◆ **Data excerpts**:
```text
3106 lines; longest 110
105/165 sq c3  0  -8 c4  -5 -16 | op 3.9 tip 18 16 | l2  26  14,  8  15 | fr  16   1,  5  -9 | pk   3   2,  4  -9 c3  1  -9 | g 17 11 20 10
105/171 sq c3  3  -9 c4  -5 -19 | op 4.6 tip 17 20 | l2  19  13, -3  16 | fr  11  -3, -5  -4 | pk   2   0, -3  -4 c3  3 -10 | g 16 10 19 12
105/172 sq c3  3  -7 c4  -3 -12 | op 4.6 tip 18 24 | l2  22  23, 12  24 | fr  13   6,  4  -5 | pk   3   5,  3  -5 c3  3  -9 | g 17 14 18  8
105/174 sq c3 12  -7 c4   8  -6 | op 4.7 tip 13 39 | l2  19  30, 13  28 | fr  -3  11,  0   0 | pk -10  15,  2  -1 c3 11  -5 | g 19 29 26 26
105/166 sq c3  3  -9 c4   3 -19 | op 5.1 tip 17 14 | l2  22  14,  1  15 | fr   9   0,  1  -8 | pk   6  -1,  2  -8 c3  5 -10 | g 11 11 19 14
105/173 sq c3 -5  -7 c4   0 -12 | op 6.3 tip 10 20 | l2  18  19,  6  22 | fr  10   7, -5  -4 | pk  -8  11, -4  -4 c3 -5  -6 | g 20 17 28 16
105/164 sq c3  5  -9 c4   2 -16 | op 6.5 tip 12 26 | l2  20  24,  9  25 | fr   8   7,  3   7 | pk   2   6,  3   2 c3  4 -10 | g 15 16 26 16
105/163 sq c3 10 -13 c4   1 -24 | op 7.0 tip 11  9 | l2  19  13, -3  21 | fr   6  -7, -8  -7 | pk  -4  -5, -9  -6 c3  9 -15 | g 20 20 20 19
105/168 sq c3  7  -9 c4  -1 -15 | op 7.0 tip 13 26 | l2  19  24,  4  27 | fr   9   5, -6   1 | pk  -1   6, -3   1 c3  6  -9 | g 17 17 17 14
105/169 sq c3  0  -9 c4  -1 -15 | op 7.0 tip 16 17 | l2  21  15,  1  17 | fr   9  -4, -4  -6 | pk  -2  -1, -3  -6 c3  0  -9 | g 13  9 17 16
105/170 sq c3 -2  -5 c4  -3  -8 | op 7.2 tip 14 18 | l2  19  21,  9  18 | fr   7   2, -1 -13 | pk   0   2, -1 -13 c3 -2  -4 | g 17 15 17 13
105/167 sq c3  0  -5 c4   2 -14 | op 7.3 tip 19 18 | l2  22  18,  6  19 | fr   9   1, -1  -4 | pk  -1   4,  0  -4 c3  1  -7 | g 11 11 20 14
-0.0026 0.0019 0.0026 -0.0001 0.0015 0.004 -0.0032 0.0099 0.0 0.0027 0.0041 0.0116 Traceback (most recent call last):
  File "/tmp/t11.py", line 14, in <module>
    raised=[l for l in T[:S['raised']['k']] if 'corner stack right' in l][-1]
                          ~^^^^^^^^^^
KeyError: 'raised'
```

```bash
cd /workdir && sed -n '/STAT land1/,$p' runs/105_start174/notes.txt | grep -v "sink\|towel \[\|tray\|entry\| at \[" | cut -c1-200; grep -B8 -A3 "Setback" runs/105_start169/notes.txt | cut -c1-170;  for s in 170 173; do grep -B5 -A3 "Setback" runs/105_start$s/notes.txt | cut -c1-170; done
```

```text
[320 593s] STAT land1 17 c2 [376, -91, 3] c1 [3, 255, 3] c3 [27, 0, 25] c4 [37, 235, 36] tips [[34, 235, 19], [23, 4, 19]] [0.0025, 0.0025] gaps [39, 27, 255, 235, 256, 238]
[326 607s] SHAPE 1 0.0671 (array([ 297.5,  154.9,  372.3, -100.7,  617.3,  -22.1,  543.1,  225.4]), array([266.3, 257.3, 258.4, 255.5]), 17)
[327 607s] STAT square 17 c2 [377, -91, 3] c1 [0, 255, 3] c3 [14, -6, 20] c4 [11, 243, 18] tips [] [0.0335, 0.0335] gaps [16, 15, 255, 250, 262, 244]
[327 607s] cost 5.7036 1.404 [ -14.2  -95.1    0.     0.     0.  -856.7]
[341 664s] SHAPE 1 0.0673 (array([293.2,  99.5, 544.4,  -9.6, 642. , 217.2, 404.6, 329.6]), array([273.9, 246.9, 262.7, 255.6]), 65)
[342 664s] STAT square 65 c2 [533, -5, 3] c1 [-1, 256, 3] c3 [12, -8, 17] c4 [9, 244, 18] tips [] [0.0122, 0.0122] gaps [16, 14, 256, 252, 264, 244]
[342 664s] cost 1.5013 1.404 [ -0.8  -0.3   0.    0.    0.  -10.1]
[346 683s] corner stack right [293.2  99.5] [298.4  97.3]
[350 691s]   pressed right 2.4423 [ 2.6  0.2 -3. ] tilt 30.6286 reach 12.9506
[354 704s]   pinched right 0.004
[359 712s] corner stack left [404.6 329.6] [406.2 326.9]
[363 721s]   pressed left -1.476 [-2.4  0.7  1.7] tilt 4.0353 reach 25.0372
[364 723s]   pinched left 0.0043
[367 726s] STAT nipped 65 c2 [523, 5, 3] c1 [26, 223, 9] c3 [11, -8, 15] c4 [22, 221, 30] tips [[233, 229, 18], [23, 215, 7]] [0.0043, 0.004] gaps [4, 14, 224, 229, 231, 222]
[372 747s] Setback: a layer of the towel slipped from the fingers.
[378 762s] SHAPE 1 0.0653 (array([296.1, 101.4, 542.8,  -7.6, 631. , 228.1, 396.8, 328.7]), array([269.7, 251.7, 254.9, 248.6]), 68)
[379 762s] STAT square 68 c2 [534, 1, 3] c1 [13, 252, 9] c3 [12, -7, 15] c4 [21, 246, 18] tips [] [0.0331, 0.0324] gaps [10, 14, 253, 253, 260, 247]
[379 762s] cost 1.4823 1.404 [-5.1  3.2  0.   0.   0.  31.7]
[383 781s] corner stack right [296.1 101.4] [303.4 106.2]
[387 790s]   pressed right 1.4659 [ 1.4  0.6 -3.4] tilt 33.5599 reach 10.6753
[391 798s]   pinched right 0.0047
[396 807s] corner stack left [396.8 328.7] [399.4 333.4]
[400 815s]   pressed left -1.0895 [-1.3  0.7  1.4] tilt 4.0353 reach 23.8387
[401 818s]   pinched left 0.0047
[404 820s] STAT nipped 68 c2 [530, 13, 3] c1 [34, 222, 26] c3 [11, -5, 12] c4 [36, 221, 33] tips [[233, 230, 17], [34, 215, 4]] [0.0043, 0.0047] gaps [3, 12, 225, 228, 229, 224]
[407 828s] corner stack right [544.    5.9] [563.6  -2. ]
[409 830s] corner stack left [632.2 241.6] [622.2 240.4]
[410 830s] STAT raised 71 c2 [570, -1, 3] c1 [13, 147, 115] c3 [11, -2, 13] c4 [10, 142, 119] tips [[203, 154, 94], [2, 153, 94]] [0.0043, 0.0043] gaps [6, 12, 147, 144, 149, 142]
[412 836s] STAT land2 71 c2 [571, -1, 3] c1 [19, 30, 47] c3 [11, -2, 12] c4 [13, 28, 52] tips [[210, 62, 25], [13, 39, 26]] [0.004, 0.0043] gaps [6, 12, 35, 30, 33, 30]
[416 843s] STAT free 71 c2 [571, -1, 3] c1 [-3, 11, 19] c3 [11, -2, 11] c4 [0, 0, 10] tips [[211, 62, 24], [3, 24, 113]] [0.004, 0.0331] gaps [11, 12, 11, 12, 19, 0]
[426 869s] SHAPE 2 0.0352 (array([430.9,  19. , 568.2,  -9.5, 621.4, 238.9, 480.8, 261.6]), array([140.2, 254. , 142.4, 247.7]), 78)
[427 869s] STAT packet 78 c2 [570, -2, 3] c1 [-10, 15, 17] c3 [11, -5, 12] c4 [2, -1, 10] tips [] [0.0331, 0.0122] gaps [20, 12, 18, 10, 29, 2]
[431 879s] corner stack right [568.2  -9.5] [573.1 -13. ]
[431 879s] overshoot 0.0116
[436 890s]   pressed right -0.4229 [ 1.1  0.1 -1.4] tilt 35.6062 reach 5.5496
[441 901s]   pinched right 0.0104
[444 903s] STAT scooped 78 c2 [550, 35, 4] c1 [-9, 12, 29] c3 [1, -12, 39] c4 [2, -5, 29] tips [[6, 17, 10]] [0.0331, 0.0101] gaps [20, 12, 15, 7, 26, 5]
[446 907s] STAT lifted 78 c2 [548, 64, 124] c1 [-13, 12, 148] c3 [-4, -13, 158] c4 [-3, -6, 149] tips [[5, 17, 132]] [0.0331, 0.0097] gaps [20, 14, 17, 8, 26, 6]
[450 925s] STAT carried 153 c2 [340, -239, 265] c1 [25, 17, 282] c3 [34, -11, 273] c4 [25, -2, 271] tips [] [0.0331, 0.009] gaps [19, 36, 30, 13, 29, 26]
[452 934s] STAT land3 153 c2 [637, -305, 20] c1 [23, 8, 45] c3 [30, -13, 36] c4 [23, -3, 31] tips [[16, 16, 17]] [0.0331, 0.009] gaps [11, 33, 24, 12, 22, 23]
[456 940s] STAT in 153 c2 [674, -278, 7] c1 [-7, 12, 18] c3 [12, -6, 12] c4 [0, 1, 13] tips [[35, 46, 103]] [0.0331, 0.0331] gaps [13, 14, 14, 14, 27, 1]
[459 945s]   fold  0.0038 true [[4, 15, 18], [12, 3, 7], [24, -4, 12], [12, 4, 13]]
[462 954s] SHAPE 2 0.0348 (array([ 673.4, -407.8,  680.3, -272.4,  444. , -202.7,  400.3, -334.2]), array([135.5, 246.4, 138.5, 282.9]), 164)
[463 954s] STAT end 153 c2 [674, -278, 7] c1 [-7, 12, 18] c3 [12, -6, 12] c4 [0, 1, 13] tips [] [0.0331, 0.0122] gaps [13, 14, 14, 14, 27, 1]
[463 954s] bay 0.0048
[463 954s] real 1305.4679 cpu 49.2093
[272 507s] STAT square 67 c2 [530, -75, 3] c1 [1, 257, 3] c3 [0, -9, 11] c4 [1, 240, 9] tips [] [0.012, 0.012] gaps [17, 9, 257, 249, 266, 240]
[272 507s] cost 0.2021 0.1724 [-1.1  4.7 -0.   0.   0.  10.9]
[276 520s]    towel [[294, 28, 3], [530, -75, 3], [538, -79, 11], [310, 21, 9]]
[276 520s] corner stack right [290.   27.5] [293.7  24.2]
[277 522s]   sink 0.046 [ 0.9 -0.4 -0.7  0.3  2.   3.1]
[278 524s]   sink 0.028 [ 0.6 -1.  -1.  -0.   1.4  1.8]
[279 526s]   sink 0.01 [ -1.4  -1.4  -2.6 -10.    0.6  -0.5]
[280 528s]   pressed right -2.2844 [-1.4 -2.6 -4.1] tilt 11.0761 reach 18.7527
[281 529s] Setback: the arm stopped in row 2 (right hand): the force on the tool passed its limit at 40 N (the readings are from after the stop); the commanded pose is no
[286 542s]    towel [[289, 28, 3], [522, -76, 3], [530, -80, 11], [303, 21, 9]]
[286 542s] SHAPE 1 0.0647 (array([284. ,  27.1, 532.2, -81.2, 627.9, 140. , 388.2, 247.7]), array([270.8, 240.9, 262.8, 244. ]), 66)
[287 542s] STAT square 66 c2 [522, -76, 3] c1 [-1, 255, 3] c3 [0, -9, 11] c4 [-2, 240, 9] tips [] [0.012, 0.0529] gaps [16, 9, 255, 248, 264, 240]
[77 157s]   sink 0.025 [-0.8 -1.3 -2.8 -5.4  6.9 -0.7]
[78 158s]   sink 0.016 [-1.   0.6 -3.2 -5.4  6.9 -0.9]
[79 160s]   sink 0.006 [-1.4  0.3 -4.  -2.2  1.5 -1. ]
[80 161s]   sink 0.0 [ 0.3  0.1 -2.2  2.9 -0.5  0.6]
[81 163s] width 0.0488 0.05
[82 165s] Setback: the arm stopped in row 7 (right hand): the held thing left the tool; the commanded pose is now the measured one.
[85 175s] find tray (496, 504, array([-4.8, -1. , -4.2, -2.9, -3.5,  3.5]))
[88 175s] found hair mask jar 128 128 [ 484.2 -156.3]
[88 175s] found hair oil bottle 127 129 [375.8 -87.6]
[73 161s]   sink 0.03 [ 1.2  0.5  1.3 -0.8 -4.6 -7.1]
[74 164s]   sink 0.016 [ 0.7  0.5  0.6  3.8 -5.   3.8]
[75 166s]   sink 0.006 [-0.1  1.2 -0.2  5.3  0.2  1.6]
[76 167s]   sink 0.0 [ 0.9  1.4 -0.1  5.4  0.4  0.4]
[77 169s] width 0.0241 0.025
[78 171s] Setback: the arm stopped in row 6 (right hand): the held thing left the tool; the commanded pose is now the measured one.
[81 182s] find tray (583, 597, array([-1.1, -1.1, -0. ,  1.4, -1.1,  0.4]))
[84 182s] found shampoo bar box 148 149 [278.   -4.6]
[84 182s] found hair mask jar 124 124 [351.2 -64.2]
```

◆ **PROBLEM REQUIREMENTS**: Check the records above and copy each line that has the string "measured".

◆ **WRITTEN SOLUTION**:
[82 165s] Setback: the arm stopped in row 7 (right hand): the held thing left the tool; the commanded pose is now the measured one.
[78 171s] Setback: the arm stopped in row 6 (right hand): the held thing left the tool; the commanded pose is now the measured one.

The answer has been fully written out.